Peer Reviewed
Perspectives

MINOCA. A new type of myocardial infarction

Sivabaskari Pasupathy, Rosanna Tavella, John F. Beltrame
Abstract

Patients with myocardial infarction with nonobstructive coronary arteries (MINOCA) sometimes remain unclear about whether they had an acute MI. Clinicians can assist by clarifying the underlying pathophysiology responsible for the ‘working diagnosis’ of MINOCA.

 
Key Points
  • Some patients with acute myocardial infarction (MI) do not have obstructive coronary artery disease; the term MINOCA (myocardial infarction with nonobstructive coronary arteries) was coined to describe such patients.
  • MINOCA should be considered a ‘working diagnosis’ as ischaemic versus nonischaemic causes are initially delineated and the mechanism for the ischaemic infarction is subsequently identified.
  • Potential ischaemic causes are diverse, including coronary plaque disruption, occult coronary dissection, coronary thrombosis/embolism, coronary spasm (spontaneous or drug-induced) and coronary microvascular dysfunction.
  • The underlying cause may influence the choice of therapy; however, use of conventional postinfarction cardioprotective therapies in patients with MINOCA is still under investigation.

Our understanding and, consequently, the management of acute myocardial infarction (MI) have evolved considerably over the past 100 years. In the early to mid 1900s, the focus of management was on reducing myocardial ischaemia by reducing myocardial oxygen demand, so patients were confined to bed with minimal exertion for six weeks. With the development of beta blockers, myocardial oxygen demand could be reduced pharmacologically rather than physically, and early (i.e. within a few days) mobilisation reduced the risk of pulmonary embolism. 

In the 1960s, the advent of coronary care units for monitoring and treating patients with early infarction-related malignant arrhythmias (especially ventricular fibrillation) centralised clinical management and consolidated skills in managing acute MI, leading to a significant reduction in cardiac mortality.

In the 1980s, pivotal angiographic studies showed that almost 90% of patients with acute MI with ST elevation had an occluded infarct-related coronary artery, whereas only 32% of patients without ST elevation had an occluded artery.1,2 This resulted in the delineation of ST elevation MI (STEMI) and non-ST elevation MI (NSTEMI). In patients with STEMI, the strategy was to promptly restore coronary artery patency (the ‘open artery hypothesis’) in order to minimise MI size.3 This was initially achieved with thrombolytic therapy, but by the new millennium evolved into urgent percutaneous coronary intervention (PCI), which was more effective and associated with fewer major adverse events.4,5 The early treatment of NSTEMI has focused on antithrombotic therapy (preventing progression to a coronary occlusion), but the importance of early angiography to determine the extent of coronary artery disease has also become apparent.

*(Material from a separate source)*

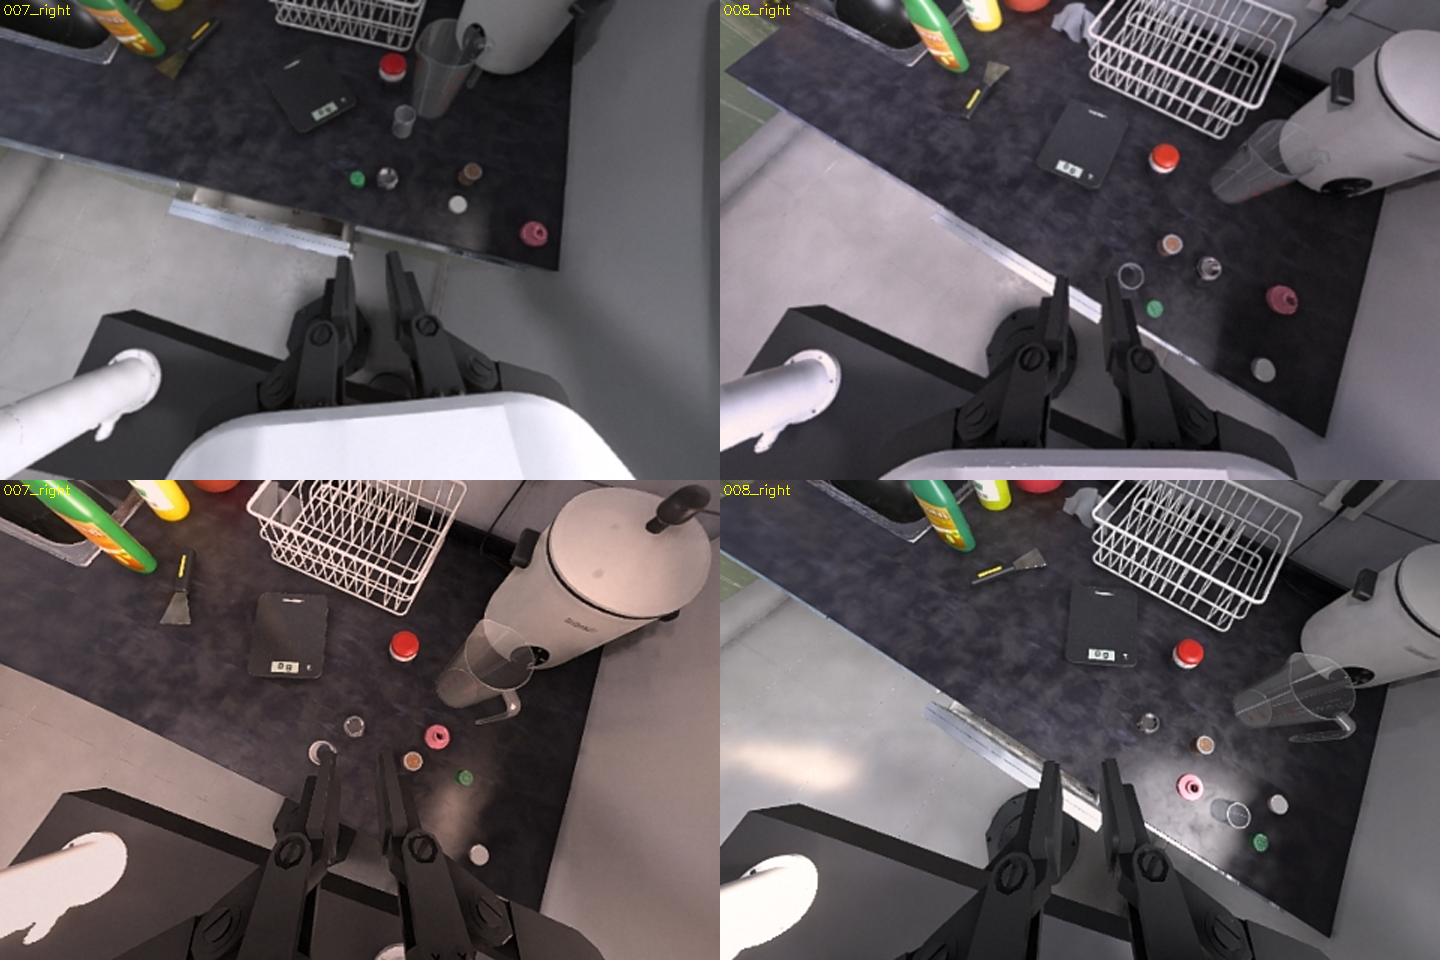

The increased use of angiography in acute MI has also revealed that some of these patients do not have obstructive coronary artery disease. The term MINOCA (MI with nonobstructive coronary arteries) was coined to describe these patients, who present both a diagnostic and management puzzle for clinicians.6 Whereas patients with MI with obstructive coronary artery disease (MICAD) have an identifiable atherothrombotic mechanism to explain the acute MI, and therefore evidence-based management pathways, those with MINOCA do not. Thus, in patients with MINOCA, the underlying mechanism responsible for the acute presentation needs to be identified and therapies specifically targeting the underlying cause initiated.

Diagnostic criteria

As summarised in the Box, the diagnosis of MINOCA requires evidence of:

  • acute MI
  • no obstructive coronary artery disease – defined as <50%  stenosis by convention
  • no other overt cause for the acute presentation – particularly sepsis, pulmonary embolism or myocarditis.

Clinical features

The prevalence of MINOCA is estimated to be between 5 and 14%, with most contemporary large registries reporting about 10% prevalence among the population with acute MI.8,9 Based on a comprehensive systematic review comparing the clinical characteristics of patients with MINOCA to those with MICAD, the former were more likely to be younger and female, but less likely to have hyperlipidaemia.10 The VIRGO study, which focused on young patients (aged under 55 years) with acute MI, reported MINOCA to be five times more common in women than men.11 Furthermore, compared to patients with MICAD, these patients with MINOCA were less likely to have traditional cardiovascular risk factors, gestational diabetes or be postmenopausal but were more likely to have hypercoagulable states, use illicit drugs or have emotional stress or psychiatric illness (even after excluding takotsubo syndrome cases).11,12 However, social factors such as employment status and participation in sport did not differ between patients with MINOCA or MICAD.12 Studies in China and Korea described characteristics in patients with acute MI that were similar to those reported in European and North American cohorts.13,14

MINOCA – a working diagnosis

The contemporary definition of acute MI is centred on an elevated troponin level, with serial measurements confirming a rise and/or fall in levels, thereby indicating the acute nature of the presentation. Although troponin is the most specific cardiac biomarker clinically available for myocardial injury, it is not MI specific. Accordingly, other causes of myocardial injury besides ischaemic MI may result in troponin elevation.7

Acute myocarditis is the clinical condition that exemplifies this dilemma, since patients may present with chest pain, nonspecific changes on ECG and a raised troponin level with a subsequent rise or fall, mimicking MI. Although classic acute myocarditis may be easily distinguishable (i.e. young patient with an antecedent viral illness, presenting with pleuritic chest pain due to concurrent pericardial inflammation), in many patients it may be difficult to differentiate from MINOCA. Thus, MINOCA should be considered a ‘working diagnosis’ as ischaemic versus nonischaemic causes are initially delineated and the mechanism for the ischaemic infarction is subsequently identified.15,16

The Flowchart shows the diagnostic pathway for evaluating patients with suspected MINOCA. The initial approach should focus on differentiating nonischaemic causes of the elevated troponin level (i.e. causes of myocardial injury alone) from ischaemic causes. If the cause is ischaemic, a diagnosis of MI can be formally made.7 Myocardial injury resulting in an increased troponin level may arise from cardiac and extra-cardiac causes, which should be diagnosed by considering the clinical context of the troponin elevation. Cardiac MRI is a particularly useful investigation for differentiating cardiac causes of nonischaemic myocardial injury from true ischaemic MI. This imaging modality can differentiate myocarditis, MI and the takotsubo syndrome (or broken heart syndrome, which is especially prevalent in women17). Unfortunately, cardiac MRI is not readily available within the community, as access is largely limited to tertiary hospitals.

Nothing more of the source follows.